Nous avons également noté un cas de syndrome d’Urrets-Zavalia avec cataracte par dessiccation. L’hypertonie oculaire a été transitoire et résolutive après traitement hypotonisant local et général. La cataracte par dessiccation a disparu spontanément. À 6 mois, malgré une mydriase fixe séquellaire et une atrophie irienne, l’acuité visuelle était de 10/10e et le patient était satisfait de la chirurgie. Le syndrome d’Urrets-Zavalia a été décrit essentiellement après kératoplastie transfixiante ou lamellaire antérieure profonde pour kératocône [23, 24]. La physiopathologie de ce syndrome reste mal connue, mais met vraisemblablement en jeu un mécanisme d’ischémie irienne. La présence d’une bulle d’air trop volumineuse en chambre antérieure a pu entraîner une hypertonie oculaire transitoire avec ischémie irienne chez ce patient.

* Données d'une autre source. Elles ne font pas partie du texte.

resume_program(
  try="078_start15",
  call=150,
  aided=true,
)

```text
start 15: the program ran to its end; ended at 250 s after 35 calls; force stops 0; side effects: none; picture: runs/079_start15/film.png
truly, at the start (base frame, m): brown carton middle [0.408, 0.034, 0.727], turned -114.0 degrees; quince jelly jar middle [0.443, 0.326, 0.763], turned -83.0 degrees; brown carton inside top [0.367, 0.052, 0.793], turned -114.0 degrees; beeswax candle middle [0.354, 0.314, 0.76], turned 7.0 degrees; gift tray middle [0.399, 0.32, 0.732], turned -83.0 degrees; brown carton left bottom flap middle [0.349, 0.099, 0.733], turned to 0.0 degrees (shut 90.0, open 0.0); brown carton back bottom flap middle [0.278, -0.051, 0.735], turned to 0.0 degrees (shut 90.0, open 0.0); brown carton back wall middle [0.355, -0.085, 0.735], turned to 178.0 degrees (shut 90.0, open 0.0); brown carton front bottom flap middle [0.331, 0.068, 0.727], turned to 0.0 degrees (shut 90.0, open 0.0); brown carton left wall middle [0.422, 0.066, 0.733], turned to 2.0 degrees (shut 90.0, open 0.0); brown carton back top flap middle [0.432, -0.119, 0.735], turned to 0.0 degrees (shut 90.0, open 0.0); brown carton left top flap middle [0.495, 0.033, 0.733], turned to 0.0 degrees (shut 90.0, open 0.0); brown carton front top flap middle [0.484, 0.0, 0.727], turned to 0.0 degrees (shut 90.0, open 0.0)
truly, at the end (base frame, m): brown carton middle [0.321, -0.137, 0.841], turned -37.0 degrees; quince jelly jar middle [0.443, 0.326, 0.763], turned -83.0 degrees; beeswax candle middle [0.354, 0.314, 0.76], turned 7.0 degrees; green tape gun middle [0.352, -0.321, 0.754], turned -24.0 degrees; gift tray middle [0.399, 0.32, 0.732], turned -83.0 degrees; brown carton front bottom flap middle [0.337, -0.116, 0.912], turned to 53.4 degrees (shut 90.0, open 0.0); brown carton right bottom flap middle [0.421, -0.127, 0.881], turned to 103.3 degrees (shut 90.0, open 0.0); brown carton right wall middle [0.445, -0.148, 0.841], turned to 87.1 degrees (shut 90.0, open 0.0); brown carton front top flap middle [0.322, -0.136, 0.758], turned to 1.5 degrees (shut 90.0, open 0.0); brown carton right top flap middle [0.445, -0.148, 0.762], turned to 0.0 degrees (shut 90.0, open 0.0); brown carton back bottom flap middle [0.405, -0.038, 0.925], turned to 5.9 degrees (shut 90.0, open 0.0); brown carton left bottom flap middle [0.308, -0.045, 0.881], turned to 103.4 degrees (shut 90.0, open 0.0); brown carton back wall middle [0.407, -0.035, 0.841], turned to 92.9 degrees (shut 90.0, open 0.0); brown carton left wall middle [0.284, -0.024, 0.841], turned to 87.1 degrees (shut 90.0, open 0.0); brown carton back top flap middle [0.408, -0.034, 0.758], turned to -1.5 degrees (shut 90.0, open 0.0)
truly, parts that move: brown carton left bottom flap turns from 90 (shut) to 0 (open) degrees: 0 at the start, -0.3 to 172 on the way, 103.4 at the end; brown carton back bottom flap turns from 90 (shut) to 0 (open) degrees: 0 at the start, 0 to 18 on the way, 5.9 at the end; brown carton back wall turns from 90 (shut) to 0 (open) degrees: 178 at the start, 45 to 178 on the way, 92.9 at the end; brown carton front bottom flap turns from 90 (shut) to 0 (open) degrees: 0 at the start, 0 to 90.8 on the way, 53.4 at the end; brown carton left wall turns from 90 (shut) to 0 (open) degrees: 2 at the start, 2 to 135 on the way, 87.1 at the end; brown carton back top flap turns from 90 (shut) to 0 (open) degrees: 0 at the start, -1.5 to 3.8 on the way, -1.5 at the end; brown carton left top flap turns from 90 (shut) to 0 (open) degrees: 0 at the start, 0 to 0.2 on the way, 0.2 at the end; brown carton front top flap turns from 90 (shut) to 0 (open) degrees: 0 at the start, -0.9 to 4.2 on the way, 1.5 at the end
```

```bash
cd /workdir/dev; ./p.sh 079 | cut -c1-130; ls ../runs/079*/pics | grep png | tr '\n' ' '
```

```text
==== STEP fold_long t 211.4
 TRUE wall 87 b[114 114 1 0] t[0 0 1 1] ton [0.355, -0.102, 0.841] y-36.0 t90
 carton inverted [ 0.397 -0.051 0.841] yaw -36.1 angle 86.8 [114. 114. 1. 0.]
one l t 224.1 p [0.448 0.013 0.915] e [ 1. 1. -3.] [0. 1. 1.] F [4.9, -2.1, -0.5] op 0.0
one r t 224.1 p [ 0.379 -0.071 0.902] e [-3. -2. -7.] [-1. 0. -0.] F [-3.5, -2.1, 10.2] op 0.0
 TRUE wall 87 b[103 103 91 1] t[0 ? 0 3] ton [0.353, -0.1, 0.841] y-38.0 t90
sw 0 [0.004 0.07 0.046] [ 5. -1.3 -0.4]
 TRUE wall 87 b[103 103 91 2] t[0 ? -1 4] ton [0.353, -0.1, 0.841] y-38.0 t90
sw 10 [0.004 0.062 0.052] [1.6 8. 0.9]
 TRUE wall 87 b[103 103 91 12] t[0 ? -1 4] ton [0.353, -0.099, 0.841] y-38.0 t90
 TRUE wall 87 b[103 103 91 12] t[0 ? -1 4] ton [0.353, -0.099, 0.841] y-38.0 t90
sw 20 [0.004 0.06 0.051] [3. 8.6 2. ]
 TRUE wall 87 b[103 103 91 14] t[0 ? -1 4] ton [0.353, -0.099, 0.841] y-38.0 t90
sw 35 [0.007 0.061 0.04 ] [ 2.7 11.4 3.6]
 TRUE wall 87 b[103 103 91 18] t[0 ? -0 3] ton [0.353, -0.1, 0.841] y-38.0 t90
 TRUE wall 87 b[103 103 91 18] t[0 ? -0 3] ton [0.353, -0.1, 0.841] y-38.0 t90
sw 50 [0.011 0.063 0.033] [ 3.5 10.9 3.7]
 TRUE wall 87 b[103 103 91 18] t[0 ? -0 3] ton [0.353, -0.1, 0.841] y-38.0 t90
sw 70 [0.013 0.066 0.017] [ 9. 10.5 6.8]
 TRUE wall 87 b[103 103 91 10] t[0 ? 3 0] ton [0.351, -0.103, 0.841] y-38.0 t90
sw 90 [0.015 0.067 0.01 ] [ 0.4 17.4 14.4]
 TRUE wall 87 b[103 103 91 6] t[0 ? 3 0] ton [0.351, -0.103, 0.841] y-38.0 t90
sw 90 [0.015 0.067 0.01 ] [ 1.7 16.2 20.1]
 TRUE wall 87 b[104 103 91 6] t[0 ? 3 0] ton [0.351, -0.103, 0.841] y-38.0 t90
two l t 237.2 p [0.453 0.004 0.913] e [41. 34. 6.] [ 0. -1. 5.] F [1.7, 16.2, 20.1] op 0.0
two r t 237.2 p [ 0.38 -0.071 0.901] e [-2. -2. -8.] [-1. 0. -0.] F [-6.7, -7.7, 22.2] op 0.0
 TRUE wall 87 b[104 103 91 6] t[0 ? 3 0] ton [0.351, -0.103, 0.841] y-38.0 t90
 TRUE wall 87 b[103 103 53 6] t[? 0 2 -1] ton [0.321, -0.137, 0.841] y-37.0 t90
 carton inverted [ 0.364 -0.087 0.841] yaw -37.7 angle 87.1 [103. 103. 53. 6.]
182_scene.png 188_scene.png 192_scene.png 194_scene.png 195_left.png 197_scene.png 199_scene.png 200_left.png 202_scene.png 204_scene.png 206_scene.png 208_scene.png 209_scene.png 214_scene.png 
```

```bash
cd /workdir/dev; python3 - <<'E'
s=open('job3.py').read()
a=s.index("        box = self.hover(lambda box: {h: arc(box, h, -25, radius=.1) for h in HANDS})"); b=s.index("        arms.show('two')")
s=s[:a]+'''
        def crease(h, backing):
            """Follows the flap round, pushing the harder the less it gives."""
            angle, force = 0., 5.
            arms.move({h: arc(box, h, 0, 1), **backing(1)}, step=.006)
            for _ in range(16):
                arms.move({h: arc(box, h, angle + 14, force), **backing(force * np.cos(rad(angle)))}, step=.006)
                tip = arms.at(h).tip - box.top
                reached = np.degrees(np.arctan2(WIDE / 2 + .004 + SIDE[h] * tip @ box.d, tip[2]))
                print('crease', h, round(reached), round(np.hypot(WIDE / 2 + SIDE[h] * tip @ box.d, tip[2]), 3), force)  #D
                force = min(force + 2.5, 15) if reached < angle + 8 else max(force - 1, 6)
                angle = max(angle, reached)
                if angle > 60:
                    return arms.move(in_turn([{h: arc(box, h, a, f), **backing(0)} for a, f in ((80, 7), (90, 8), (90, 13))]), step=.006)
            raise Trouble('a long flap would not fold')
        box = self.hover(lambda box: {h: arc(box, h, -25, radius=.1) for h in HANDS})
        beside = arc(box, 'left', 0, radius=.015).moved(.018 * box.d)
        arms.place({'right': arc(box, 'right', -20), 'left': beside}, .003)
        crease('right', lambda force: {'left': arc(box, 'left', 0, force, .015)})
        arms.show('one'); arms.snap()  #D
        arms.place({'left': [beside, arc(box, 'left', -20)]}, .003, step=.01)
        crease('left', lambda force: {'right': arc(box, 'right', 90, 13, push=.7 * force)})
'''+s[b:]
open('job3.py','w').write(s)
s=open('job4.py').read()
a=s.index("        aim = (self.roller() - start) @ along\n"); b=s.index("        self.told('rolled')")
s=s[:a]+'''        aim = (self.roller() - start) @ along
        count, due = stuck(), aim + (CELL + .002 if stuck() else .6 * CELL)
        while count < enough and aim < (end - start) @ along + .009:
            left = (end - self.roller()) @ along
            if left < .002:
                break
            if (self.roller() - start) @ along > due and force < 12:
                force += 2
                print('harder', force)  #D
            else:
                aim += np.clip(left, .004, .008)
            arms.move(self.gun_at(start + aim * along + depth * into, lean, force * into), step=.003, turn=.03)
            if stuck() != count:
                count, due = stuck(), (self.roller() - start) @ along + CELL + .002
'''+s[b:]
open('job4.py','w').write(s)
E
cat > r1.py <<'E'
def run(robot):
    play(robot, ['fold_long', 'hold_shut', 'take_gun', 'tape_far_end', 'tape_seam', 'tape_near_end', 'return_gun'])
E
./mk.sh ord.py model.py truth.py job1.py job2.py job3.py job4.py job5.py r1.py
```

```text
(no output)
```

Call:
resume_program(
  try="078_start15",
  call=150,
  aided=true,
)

La complication postopératoire tardive la plus fréquente a été le rejet endothélial. Dans notre série, nous avons noté trois rejets endothéliaux (9,4 %), à respectivement 3 mois, 4 mois et 18 mois. La présentation clinique était identique dans les trois cas, avec présence de précipités rétro-cornéens pigmentés diffus et d’un œdème du greffon. Chez les patients ayant présenté un rejet à 3 et 4 mois, la corticothérapie avait été arrêtée précocement au troisième mois, alors qu’elle avait été arrêtée à 9 mois chez le patient ayant présenté un rejet à 18 mois. Une prise en charge précoce par corticothérapie intraveineuse et locale a permis de contrôler le rejet dans tous les cas. Dans une série prospective de 34 yeux opérés par DSAEK, Koenig et al. [18] ont rapporté un taux de rejet de 17,6 % à 6 mois. Les auteurs ne précisent pas à quel moment la corticothérapie locale est arrêtée. Une étude rétrospective comparative entre les résultats postopératoires de 199 DSEK ou DLEK et le registre suédois de kératoplasties transfixiantes trouve un taux de rejet à 2 ans de 7,5 % dans les kératoplasties lamellaires postérieures contre 13 % dans les kératoplasties transfixiantes [25]. Cette étude a comme principal biais un arrêt de la corticothérapie locale avant le sixième mois postopératoire dans les greffes transfixiantes alors qu’elle était souvent continuée à faibles doses dans les kératoplasties lamellaires pendant les deux premières années postopératoires. D’autres investigations, notamment des études comparatives avec appariement de patients, sont nécessaires pour comparer le taux de rejet entre kératoplasties transfixiantes et greffes endothéliales.

Conclusion

Les avantages de la DSAEK par rapport à la greffe de cornée transfixiante en font à l’heure actuelle la technique de choix dans le traitement chirurgical des pathologies endothélio-descemétiques dans de nombreuses équipes. La technique chirurgicale est relativement simple et facilement reproductible. Il n’existe cependant pas de consensus concernant cette technique chirurgicale, notamment pour introduire le greffon en chambre antérieure. De nombreuses variantes ont été rapportées. Cette diversité témoigne de la relative immaturité de la technique et les différentes procédures rapportées visent à diminuer l’incidence des complications. La DSAEK expose notamment à des complications spécifiques, comme le décollement postopératoire du greffon et la décompensation endothéliale primaire du greffon, devenue rare après greffe transfixiante. L’incidence des complications, élevée chez les premiers patients opérés, semble cependant diminuer avec l’expérience du chirurgien. La DSAEK enfin ne supprime pas le risque de rejet de greffe. Son incidence reste encore à préciser sur de plus grandes séries et un plus grand recul.